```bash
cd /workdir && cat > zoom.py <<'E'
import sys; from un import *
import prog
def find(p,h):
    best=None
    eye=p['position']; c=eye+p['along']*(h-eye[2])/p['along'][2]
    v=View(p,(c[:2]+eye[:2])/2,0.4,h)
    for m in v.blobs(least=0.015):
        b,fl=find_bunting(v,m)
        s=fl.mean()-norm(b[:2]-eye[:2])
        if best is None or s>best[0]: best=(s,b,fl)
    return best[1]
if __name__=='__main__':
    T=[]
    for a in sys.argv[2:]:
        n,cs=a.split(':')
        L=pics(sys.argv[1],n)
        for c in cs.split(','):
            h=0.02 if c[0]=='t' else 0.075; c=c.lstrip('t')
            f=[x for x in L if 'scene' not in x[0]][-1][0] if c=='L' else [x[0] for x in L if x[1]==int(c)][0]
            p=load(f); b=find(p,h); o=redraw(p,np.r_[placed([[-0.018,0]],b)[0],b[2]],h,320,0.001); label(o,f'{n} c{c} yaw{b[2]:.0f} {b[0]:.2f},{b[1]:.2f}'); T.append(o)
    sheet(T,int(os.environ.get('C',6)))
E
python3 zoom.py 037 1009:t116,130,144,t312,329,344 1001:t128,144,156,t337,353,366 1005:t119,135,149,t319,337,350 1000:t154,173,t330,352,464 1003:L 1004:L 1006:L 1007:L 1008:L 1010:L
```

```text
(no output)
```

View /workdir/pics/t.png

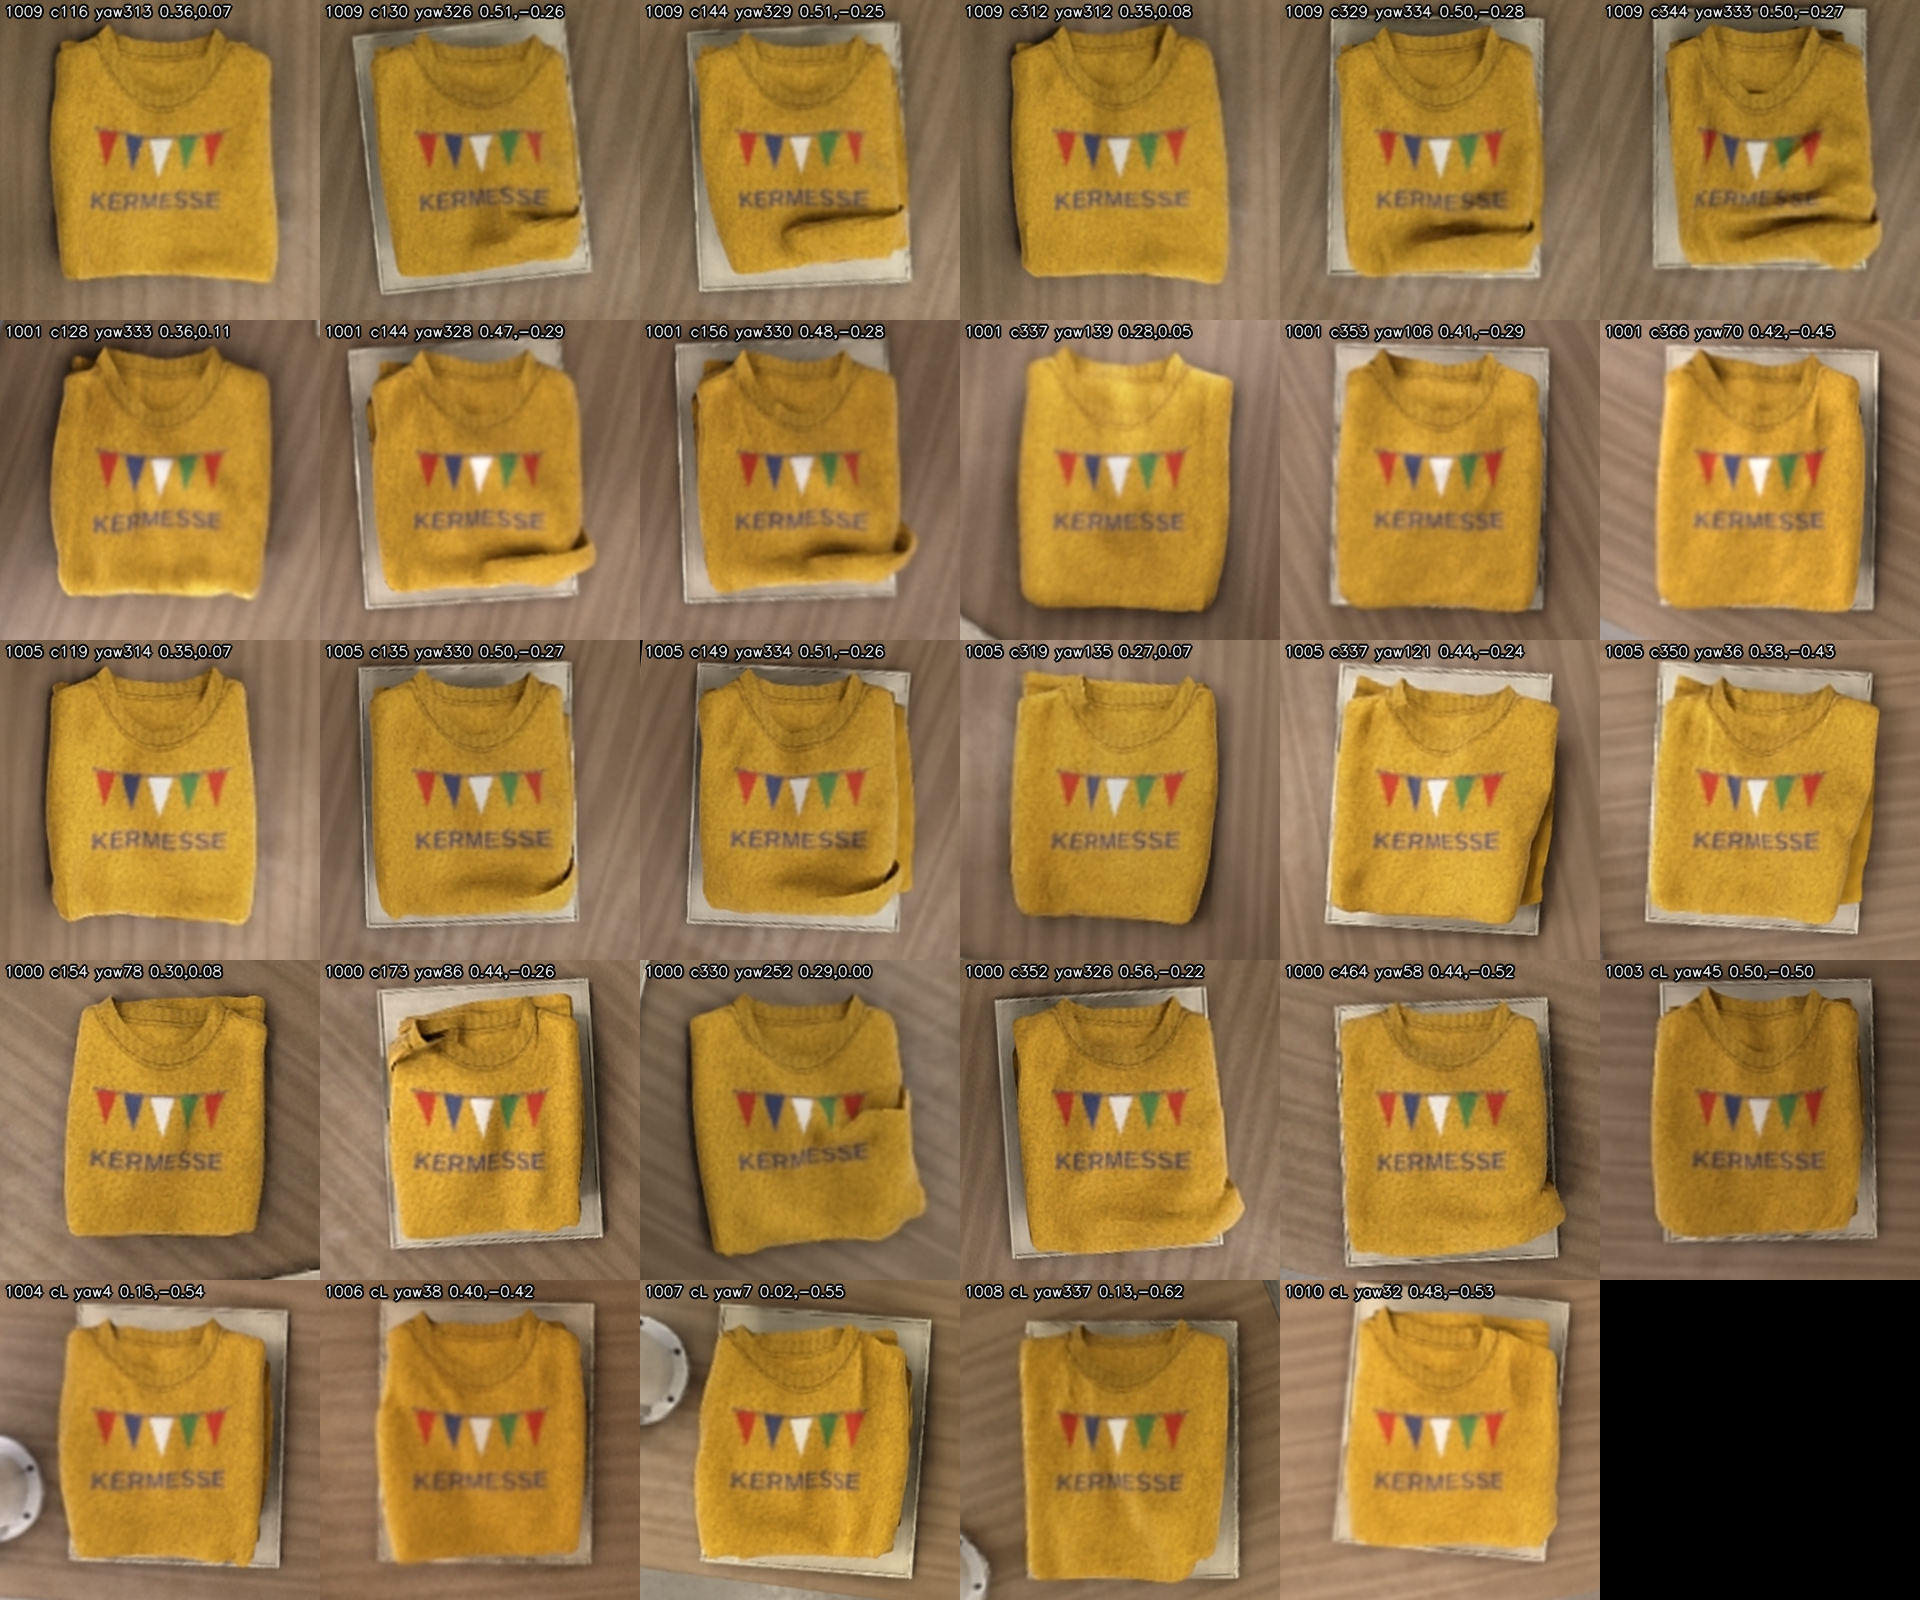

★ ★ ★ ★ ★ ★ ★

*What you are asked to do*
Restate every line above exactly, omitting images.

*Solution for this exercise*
```bash
cd /workdir && cat > zoom.py <<'E'
import sys; from un import *
import prog
def find(p,h):
    best=None
    eye=p['position']; c=eye+p['along']*(h-eye[2])/p['along'][2]
    v=View(p,(c[:2]+eye[:2])/2,0.4,h)
    for m in v.blobs(least=0.015):
        b,fl=find_bunting(v,m)
        s=fl.mean()-norm(b[:2]-eye[:2])
        if best is None or s>best[0]: best=(s,b,fl)
    return best[1]
if __name__=='__main__':
    T=[]
    for a in sys.argv[2:]:
        n,cs=a.split(':')
        L=pics(sys.argv[1],n)
        for c in cs.split(','):
            h=0.02 if c[0]=='t' else 0.075; c=c.lstrip('t')
            f=[x for x in L if 'scene' not in x[0]][-1][0] if c=='L' else [x[0] for x in L if x[1]==int(c)][0]
            p=load(f); b=find(p,h); o=redraw(p,np.r_[placed([[-0.018,0]],b)[0],b[2]],h,320,0.001); label(o,f'{n} c{c} yaw{b[2]:.0f} {b[0]:.2f},{b[1]:.2f}'); T.append(o)
    sheet(T,int(os.environ.get('C',6)))
E
python3 zoom.py 037 1009:t116,130,144,t312,329,344 1001:t128,144,156,t337,353,366 1005:t119,135,149,t319,337,350 1000:t154,173,t330,352,464 1003:L 1004:L 1006:L 1007:L 1008:L 1010:L
```

```text
(no output)
```

View /workdir/pics/t.png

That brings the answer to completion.